Radical preacher Abu Qatada will not be returning to the UK after being cleared of terror charges in Jordan, the Home Secretary has said.

Qatada, who was deported from Britain after a near-decade long legal battle to remove him, was cleared at a military court in the capital Amman of planning to target Israeli and American tourists and Western diplomats in 2000 in the so-called “millennium plot”.

The 53-year-old, who was previously acquitted in June of charges relating to a foiled plan to attack an American school in Amman in 1999, has now been released from prison.

But ministers moved fast to reassure that he would not return to Britain.

He used every possible legal means to avoid being extradited from the UK

Theresa May, who headed Government efforts to remove Qatada from the UK, said: “The due process of law has taken place in Jordan. That is absolutely as it should be.

“The UK courts here were very clear that Abu Qatada poses a threat to our national security. That’s why we were pleased as a Government to remove him from the UK.

“He is subject to a deportation order, he is also subject to a UN travel ban. That means he will not be returning to the UK.”

Qatada – who was once referred to as “Osama bin Laden’s right-hand man in Europe’’ – was finally deported from Britain last year after a protracted legal battle involving successive home secretaries.

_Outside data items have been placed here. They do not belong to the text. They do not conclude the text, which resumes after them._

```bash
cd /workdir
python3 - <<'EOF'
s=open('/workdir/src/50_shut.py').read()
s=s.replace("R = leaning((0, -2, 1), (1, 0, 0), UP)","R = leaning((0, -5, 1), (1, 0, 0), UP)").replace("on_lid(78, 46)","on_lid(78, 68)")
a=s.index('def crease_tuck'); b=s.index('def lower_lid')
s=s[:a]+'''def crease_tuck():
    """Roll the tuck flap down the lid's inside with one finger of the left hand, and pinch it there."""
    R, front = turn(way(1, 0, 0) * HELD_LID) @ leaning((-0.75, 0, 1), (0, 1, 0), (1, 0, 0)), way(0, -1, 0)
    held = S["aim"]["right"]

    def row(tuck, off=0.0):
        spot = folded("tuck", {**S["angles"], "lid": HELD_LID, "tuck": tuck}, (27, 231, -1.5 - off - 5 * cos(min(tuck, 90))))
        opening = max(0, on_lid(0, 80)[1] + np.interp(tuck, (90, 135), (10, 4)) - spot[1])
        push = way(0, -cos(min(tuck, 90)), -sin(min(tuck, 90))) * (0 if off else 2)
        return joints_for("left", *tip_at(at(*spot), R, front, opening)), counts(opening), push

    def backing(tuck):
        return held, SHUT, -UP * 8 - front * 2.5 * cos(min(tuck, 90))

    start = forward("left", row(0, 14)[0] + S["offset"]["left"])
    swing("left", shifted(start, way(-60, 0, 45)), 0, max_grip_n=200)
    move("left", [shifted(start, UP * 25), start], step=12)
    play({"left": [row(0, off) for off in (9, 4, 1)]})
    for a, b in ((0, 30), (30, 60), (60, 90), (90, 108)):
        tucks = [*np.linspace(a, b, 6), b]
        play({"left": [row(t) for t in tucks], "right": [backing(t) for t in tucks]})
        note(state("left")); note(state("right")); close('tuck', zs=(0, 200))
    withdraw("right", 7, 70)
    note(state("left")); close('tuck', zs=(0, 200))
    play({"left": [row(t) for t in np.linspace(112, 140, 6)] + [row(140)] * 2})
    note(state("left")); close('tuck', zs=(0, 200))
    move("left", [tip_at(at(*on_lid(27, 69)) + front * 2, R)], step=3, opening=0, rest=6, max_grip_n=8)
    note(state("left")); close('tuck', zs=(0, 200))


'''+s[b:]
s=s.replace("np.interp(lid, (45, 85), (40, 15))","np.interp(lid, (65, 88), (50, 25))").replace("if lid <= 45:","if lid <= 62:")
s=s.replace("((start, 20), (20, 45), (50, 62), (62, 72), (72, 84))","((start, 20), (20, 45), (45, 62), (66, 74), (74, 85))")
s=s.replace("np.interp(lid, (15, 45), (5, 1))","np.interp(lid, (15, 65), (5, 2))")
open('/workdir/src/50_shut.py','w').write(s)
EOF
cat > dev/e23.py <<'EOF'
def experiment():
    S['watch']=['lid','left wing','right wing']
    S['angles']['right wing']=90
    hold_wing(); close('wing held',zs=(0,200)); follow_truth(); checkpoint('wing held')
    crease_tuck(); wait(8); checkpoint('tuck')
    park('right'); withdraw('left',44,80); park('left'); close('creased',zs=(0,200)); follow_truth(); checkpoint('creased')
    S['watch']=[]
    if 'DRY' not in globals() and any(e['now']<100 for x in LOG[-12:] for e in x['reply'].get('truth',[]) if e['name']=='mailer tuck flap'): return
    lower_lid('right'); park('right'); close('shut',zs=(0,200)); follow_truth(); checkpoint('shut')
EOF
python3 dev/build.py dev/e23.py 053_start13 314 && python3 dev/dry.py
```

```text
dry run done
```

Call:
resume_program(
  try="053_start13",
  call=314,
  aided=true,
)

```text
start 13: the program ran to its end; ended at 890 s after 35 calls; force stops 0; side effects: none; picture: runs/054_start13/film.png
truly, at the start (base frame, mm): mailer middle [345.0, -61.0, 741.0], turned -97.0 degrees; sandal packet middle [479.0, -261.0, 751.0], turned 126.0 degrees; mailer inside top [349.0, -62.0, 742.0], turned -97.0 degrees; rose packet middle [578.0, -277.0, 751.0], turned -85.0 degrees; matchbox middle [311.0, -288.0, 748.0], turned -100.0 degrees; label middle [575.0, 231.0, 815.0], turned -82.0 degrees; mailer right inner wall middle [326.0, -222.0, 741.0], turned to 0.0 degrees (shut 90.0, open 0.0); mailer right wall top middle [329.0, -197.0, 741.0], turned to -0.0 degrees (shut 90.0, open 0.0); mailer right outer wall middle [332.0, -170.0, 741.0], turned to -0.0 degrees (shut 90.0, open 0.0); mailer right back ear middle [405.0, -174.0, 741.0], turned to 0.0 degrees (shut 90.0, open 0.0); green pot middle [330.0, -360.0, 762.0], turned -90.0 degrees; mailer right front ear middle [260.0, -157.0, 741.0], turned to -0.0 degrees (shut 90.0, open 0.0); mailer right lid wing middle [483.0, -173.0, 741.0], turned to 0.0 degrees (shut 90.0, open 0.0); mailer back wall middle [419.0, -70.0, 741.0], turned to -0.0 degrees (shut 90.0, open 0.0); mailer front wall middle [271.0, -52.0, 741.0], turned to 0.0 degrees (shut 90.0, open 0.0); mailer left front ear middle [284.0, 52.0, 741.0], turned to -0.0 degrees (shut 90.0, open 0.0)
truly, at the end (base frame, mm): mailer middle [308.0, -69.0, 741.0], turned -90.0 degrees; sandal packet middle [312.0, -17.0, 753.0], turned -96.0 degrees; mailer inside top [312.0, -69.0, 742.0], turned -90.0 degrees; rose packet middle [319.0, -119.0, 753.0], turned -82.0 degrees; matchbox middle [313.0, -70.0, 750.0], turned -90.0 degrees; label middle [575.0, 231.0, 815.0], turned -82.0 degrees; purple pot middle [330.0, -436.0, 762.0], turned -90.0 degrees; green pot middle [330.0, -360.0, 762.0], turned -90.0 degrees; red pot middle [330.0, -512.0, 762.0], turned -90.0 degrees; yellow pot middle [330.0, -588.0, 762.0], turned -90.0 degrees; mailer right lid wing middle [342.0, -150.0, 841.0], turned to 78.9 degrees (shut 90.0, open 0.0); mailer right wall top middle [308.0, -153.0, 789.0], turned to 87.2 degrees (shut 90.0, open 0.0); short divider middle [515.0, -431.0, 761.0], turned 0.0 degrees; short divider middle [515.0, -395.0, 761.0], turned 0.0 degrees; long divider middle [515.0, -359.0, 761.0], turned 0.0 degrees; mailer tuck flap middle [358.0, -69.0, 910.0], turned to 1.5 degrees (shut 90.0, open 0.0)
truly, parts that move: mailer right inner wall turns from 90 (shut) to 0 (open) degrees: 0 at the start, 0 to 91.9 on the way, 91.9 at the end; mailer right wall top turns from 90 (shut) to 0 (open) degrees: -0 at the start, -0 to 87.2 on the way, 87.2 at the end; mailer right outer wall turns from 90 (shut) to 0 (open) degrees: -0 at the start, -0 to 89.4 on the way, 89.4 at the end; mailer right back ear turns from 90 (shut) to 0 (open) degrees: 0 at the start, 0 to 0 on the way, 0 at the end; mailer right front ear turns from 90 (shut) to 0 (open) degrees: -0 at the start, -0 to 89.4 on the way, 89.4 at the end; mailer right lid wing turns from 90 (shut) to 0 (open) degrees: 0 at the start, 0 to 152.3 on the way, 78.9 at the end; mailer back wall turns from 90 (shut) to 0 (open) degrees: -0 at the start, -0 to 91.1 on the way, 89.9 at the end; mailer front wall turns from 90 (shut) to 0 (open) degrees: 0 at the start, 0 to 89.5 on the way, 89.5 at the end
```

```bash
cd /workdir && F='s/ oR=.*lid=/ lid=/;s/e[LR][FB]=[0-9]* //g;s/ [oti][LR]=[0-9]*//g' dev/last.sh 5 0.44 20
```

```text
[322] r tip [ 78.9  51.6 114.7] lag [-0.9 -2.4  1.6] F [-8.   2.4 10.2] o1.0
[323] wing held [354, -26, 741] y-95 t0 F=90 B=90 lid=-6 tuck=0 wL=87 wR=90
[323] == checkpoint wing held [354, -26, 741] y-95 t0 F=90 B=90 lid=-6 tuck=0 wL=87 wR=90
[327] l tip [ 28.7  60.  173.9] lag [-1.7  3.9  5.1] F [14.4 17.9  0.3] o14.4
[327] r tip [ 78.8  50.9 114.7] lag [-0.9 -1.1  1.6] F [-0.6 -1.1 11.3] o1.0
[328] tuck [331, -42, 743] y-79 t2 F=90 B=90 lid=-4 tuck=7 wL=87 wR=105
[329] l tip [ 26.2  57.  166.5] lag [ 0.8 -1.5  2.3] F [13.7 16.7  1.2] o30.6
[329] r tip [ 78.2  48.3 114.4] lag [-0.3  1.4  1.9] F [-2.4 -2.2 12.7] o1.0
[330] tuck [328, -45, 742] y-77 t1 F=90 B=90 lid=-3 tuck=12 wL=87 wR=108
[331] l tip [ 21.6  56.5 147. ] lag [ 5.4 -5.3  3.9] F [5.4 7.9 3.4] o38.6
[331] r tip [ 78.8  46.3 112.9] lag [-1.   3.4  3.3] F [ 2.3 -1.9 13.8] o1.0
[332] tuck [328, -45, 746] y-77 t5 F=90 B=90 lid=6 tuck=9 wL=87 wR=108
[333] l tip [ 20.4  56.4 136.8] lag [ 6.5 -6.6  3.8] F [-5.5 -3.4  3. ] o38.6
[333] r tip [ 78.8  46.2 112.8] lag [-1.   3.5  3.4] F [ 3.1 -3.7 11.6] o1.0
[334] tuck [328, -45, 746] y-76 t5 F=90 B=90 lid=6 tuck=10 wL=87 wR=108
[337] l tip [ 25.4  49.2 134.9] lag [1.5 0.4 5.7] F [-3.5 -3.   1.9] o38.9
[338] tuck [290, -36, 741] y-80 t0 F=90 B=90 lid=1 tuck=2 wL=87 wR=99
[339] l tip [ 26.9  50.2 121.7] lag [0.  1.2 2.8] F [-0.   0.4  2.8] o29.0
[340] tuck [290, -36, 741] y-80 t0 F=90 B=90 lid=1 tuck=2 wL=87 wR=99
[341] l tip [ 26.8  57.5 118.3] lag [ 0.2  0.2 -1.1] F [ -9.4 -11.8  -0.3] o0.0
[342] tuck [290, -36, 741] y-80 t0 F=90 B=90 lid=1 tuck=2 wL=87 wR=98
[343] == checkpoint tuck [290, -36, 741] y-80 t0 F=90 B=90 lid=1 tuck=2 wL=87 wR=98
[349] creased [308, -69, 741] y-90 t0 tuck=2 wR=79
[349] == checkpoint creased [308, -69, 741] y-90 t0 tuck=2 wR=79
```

The preacher, who was convicted in absentia and sentenced to 15 years’ imprisonment by a Jordanian court in 2000, had been granted asylum in the UK.

He was stripped of his refugee status in 2002 when he was detained on suspicion of terrorism charges and in 2005 the Home Office began legal moves to remove him from the country. He was finally flown out in July last year after a memorandum of understanding was signed between the UK and Jordanian governments giving assurances that he would receive a fair trial and that evidence obtained by torture would not be used.

Despite his acquittal, David Blunkett, who was home secretary from 2001 to 2004, said it had been right for the Government to secure his deportation.

He said the way Qatada had been able to “prevaricate’’ for so long meant it was “very, very much more difficult’’ for prosecutors to press charges successfully when he was eventually put on trial. “He used every possible legal means to avoid being extradited from the UK. That made it much more difficult to prove the case going back to 1999, 2000,’’ he told the BBC Radio 4 Today programme.

“It also proves that he was wrong because the case he made against extradition was that he would not receive a fair trial in Jordan and he clearly has.’’

Earlier this month, a renowned jihadi ideologue claimed that eight months ago Qatada issued an appeal to Islamic State militants to release Briton Alan Henning.

Abu Mohammed al-Maqdisi, who served a five-year sentence on terror charges in Jordan, said Qatada’s son told him that the group denied holding the aid worker .

Dilwar Hussain, chair of reform group New Horizons in British Islam, said: “Abu Qatada was deemed to be a threat to our national security so we don’t want him back in the UK.

“His views aren’t those held by ordinary British Muslims. As he’s subject to a deportation order and a travel ban, there’s no risk of him returning to Britain.”